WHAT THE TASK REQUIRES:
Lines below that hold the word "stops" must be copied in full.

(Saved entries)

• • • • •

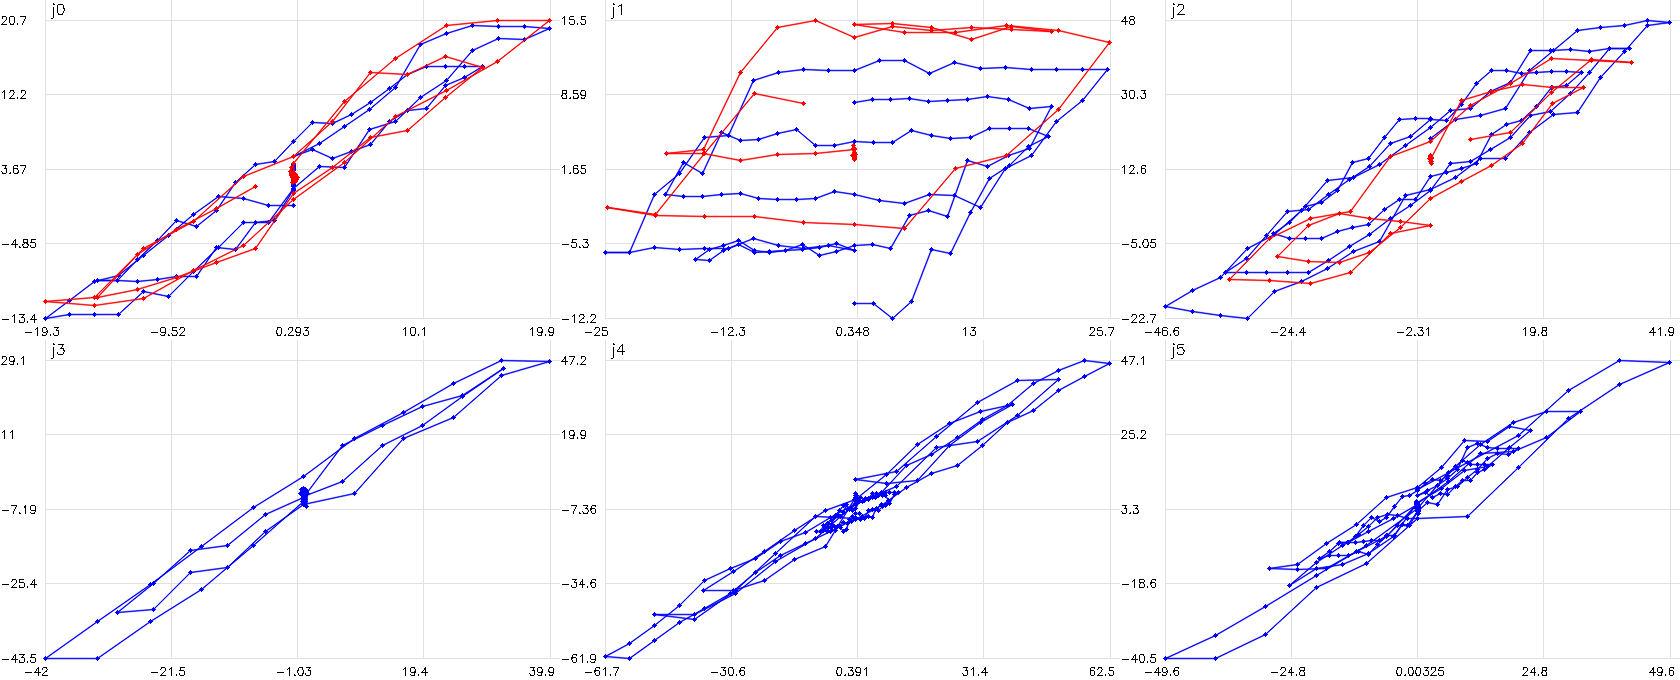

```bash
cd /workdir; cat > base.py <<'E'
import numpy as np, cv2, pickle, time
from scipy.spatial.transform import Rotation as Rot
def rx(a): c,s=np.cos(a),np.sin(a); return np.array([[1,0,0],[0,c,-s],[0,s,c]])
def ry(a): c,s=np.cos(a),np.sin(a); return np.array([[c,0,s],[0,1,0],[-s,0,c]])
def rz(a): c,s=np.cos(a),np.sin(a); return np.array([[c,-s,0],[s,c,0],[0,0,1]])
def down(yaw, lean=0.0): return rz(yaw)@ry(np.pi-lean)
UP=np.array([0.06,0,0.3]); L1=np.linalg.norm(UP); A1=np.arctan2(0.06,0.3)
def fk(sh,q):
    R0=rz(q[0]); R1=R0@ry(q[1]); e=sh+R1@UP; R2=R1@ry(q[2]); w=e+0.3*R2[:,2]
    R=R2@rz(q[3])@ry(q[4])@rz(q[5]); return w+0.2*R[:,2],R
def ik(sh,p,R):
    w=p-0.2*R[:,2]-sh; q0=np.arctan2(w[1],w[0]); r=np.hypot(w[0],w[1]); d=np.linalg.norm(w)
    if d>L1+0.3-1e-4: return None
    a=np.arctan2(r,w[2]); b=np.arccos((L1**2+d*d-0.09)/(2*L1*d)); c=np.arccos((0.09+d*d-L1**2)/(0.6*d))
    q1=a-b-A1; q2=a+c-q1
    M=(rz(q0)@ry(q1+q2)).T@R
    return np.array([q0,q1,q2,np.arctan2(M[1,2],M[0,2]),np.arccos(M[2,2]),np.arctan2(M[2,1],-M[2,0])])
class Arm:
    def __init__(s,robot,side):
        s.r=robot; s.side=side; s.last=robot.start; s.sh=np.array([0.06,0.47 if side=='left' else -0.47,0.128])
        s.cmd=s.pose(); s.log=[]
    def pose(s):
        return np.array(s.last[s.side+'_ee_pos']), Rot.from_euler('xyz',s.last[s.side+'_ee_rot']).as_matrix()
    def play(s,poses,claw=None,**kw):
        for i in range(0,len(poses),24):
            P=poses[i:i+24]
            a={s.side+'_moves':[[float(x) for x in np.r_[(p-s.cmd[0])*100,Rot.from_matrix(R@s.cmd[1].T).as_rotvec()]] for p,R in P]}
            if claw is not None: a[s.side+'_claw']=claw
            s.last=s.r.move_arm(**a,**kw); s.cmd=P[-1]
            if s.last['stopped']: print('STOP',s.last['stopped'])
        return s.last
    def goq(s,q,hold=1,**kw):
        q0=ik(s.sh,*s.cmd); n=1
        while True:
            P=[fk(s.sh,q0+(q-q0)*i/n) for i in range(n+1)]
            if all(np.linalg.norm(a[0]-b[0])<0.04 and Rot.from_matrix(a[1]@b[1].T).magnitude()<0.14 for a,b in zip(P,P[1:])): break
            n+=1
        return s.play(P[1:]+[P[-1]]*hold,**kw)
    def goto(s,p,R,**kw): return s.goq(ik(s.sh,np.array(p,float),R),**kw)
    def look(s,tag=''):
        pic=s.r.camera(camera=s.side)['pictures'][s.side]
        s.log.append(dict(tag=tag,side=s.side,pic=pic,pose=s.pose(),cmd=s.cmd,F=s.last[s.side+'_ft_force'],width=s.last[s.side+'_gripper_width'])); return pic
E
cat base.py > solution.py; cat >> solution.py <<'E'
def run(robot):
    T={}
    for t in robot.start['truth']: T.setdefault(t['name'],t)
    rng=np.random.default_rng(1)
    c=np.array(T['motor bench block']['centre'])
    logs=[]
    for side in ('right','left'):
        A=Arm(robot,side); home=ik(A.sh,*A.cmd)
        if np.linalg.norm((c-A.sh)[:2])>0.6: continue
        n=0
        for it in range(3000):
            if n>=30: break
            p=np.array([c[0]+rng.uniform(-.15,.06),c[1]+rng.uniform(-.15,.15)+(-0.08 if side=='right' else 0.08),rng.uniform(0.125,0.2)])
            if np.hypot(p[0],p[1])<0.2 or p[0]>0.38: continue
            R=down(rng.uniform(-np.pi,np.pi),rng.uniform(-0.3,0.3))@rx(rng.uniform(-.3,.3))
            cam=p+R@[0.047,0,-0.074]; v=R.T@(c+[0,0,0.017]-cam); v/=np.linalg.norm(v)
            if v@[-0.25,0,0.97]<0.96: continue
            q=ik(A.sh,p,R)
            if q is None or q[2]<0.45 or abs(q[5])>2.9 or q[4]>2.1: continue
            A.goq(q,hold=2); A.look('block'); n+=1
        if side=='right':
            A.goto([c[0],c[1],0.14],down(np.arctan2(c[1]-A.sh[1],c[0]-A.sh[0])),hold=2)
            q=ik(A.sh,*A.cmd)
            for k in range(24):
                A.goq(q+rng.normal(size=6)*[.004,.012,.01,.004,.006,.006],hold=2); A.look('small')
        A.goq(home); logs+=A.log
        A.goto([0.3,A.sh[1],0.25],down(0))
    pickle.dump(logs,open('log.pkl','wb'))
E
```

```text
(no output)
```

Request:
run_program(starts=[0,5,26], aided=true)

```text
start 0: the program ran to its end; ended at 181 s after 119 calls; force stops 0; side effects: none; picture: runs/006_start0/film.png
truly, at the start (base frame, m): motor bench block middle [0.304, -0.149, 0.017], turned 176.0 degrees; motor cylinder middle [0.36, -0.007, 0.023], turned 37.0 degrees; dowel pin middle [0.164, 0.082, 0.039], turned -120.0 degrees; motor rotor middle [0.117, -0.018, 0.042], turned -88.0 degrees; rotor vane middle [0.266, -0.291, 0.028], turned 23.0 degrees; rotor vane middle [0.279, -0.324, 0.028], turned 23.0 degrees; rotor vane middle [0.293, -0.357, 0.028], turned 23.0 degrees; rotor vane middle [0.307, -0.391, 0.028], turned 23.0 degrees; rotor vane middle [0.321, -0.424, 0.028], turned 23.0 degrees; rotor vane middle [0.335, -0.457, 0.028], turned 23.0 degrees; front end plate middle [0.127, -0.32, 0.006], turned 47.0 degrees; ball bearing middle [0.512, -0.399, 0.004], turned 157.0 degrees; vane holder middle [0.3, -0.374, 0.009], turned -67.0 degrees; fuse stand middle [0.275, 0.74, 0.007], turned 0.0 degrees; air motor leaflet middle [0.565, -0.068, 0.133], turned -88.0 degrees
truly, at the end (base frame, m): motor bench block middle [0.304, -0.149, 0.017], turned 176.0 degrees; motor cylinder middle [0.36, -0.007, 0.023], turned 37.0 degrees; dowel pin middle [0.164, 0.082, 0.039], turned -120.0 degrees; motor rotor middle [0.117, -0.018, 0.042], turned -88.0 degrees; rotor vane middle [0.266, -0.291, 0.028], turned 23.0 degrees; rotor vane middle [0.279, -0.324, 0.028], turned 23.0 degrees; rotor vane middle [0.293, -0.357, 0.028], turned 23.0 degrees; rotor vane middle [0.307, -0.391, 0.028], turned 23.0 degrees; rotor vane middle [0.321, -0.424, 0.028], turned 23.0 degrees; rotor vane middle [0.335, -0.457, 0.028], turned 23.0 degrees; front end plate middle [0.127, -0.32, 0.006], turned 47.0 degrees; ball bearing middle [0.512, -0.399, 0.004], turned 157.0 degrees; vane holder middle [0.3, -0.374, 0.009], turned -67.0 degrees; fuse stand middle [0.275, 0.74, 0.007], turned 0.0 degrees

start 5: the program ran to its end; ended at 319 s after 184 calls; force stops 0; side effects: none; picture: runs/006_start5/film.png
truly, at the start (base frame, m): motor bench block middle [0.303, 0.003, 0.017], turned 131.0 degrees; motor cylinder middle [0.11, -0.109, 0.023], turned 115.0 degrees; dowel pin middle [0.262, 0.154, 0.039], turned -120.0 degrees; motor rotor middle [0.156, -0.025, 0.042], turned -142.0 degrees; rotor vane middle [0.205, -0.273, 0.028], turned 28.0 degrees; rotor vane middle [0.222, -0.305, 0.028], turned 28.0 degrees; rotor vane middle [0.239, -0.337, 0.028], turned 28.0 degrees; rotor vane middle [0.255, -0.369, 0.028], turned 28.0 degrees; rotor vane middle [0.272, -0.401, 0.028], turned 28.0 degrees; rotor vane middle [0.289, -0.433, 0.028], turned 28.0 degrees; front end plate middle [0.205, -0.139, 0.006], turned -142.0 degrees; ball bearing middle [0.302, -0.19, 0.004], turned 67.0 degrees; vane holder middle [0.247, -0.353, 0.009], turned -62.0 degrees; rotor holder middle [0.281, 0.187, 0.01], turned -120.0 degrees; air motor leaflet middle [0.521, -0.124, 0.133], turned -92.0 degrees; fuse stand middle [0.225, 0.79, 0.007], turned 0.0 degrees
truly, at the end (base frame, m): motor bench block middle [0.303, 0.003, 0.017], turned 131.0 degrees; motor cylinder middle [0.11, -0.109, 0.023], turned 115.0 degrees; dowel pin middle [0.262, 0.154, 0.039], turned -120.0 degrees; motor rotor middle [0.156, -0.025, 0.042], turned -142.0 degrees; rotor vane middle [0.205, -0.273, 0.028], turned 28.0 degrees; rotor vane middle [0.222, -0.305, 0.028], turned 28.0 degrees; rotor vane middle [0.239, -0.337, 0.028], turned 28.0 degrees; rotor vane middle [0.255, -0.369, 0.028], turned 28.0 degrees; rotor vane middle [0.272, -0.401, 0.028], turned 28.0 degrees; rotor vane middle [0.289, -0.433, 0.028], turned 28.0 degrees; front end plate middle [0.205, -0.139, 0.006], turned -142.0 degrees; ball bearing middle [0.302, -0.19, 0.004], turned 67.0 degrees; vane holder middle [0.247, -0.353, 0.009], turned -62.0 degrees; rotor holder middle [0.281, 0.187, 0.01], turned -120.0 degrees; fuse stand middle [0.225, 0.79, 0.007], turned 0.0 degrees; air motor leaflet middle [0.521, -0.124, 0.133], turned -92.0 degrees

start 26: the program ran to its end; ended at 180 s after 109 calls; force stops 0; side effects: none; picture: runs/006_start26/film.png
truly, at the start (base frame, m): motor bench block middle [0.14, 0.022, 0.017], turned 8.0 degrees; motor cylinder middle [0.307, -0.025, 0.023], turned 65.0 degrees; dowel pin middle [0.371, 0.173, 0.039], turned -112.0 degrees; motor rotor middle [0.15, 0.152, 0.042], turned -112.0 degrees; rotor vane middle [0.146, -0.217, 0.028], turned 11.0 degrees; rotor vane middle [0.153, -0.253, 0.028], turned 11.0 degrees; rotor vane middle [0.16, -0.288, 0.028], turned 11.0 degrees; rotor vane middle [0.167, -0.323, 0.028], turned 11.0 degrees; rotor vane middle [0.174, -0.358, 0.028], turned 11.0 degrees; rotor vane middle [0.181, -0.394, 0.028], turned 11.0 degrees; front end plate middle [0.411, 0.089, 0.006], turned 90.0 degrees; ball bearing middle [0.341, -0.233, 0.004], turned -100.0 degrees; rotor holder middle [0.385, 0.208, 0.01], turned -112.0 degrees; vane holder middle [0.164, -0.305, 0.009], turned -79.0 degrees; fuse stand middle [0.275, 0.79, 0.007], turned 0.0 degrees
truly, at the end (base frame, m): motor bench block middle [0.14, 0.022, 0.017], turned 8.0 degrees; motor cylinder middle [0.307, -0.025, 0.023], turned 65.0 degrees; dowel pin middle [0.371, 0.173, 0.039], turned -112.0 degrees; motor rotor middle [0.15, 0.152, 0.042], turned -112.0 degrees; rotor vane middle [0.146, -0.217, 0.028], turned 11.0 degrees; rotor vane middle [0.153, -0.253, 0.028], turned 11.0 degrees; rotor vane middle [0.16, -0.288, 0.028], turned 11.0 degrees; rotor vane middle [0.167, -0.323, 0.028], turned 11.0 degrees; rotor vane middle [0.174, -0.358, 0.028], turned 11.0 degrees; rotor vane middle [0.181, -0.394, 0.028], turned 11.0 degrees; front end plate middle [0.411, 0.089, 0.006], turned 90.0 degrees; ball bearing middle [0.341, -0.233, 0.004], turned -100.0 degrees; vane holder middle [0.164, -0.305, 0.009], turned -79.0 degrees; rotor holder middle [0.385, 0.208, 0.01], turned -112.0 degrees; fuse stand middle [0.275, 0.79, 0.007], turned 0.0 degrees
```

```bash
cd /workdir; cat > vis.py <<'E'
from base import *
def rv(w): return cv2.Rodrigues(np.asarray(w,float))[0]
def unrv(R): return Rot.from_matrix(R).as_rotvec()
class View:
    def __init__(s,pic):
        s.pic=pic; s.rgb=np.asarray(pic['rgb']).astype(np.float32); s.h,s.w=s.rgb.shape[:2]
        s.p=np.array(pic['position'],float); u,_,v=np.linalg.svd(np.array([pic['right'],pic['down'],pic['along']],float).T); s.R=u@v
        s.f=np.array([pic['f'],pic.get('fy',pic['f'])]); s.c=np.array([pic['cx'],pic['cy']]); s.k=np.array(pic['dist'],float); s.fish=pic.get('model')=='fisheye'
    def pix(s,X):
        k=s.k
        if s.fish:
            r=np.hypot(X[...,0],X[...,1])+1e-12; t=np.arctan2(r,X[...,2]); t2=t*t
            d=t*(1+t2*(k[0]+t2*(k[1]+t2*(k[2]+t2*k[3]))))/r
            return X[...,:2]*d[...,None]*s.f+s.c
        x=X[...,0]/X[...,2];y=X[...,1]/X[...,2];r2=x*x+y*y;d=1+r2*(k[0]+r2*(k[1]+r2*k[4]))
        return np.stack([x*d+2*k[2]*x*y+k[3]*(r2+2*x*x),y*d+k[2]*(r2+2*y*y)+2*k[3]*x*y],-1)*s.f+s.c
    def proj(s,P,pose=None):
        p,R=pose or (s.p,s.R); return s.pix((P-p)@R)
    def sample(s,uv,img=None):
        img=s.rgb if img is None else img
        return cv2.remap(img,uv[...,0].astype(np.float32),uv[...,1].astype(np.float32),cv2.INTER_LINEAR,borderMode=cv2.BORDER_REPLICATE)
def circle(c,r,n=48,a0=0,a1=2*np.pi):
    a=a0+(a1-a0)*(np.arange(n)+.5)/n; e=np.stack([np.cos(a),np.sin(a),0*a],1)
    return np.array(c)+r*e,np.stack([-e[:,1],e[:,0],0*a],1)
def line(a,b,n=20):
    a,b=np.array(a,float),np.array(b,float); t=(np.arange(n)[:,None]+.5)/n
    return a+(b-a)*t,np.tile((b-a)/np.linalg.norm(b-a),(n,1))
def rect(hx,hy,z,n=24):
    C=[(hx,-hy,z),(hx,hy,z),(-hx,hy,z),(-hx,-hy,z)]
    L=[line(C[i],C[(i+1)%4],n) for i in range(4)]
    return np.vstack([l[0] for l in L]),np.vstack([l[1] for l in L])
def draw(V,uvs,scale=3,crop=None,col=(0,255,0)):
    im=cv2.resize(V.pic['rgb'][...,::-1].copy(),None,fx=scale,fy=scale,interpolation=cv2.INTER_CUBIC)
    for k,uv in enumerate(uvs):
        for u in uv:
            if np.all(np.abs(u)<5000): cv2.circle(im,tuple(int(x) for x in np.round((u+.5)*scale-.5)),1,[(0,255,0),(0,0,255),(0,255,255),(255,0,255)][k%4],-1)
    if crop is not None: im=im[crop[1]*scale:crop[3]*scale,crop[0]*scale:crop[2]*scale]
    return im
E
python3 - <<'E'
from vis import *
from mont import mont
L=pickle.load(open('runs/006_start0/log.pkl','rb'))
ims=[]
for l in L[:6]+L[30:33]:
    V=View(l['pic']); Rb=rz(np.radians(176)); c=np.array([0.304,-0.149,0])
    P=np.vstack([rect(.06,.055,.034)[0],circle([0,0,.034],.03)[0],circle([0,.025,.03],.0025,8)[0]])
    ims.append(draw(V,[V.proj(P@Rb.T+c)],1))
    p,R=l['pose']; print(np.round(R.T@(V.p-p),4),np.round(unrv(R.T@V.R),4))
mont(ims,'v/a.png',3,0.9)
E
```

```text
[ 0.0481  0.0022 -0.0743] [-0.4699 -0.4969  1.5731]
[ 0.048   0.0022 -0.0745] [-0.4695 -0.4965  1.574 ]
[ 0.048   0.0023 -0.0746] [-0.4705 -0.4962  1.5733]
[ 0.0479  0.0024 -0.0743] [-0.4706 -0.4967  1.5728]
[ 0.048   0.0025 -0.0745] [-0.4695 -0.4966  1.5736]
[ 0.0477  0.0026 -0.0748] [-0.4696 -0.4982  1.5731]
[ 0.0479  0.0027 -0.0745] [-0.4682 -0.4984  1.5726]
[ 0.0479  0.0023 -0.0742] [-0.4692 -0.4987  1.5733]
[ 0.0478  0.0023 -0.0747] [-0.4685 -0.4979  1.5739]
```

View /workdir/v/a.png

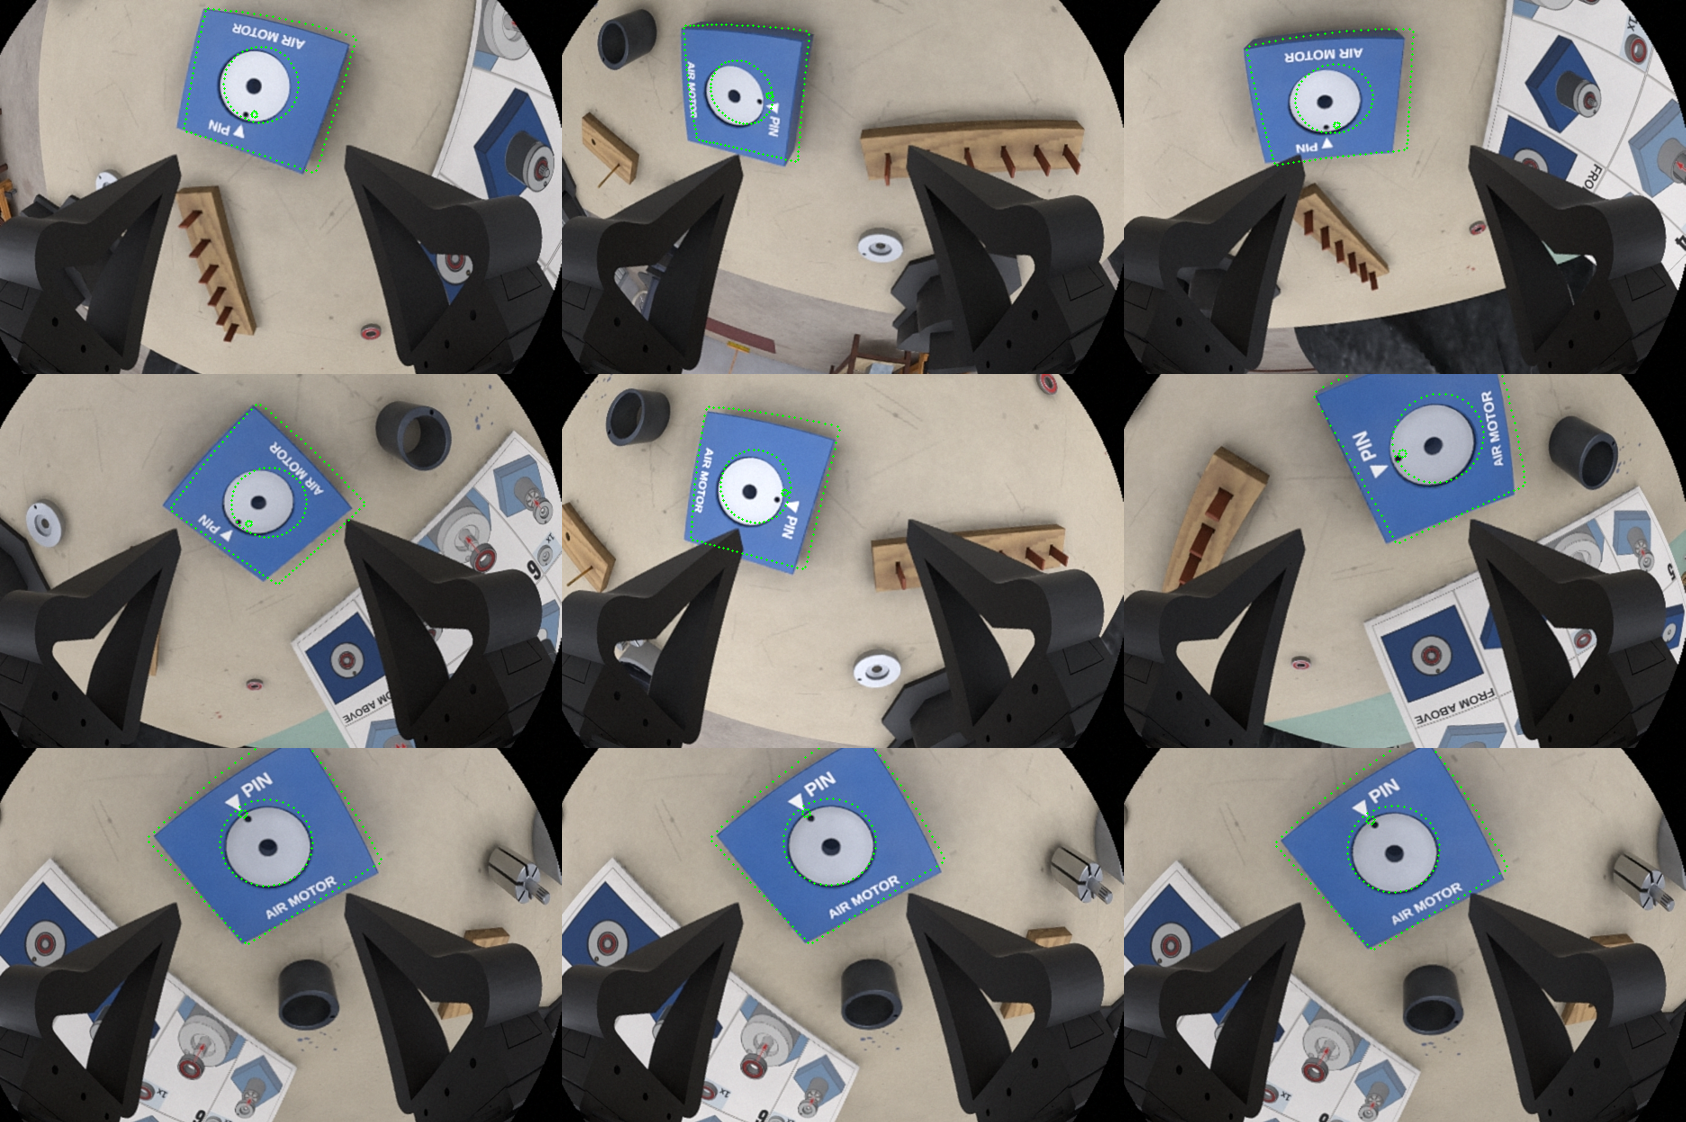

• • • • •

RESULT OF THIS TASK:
start 0: the program ran to its end; ended at 181 s after 119 calls; force stops 0; side effects: none; picture: runs/006_start0/film.png
start 5: the program ran to its end; ended at 319 s after 184 calls; force stops 0; side effects: none; picture: runs/006_start5/film.png
start 26: the program ran to its end; ended at 180 s after 109 calls; force stops 0; side effects: none; picture: runs/006_start26/film.png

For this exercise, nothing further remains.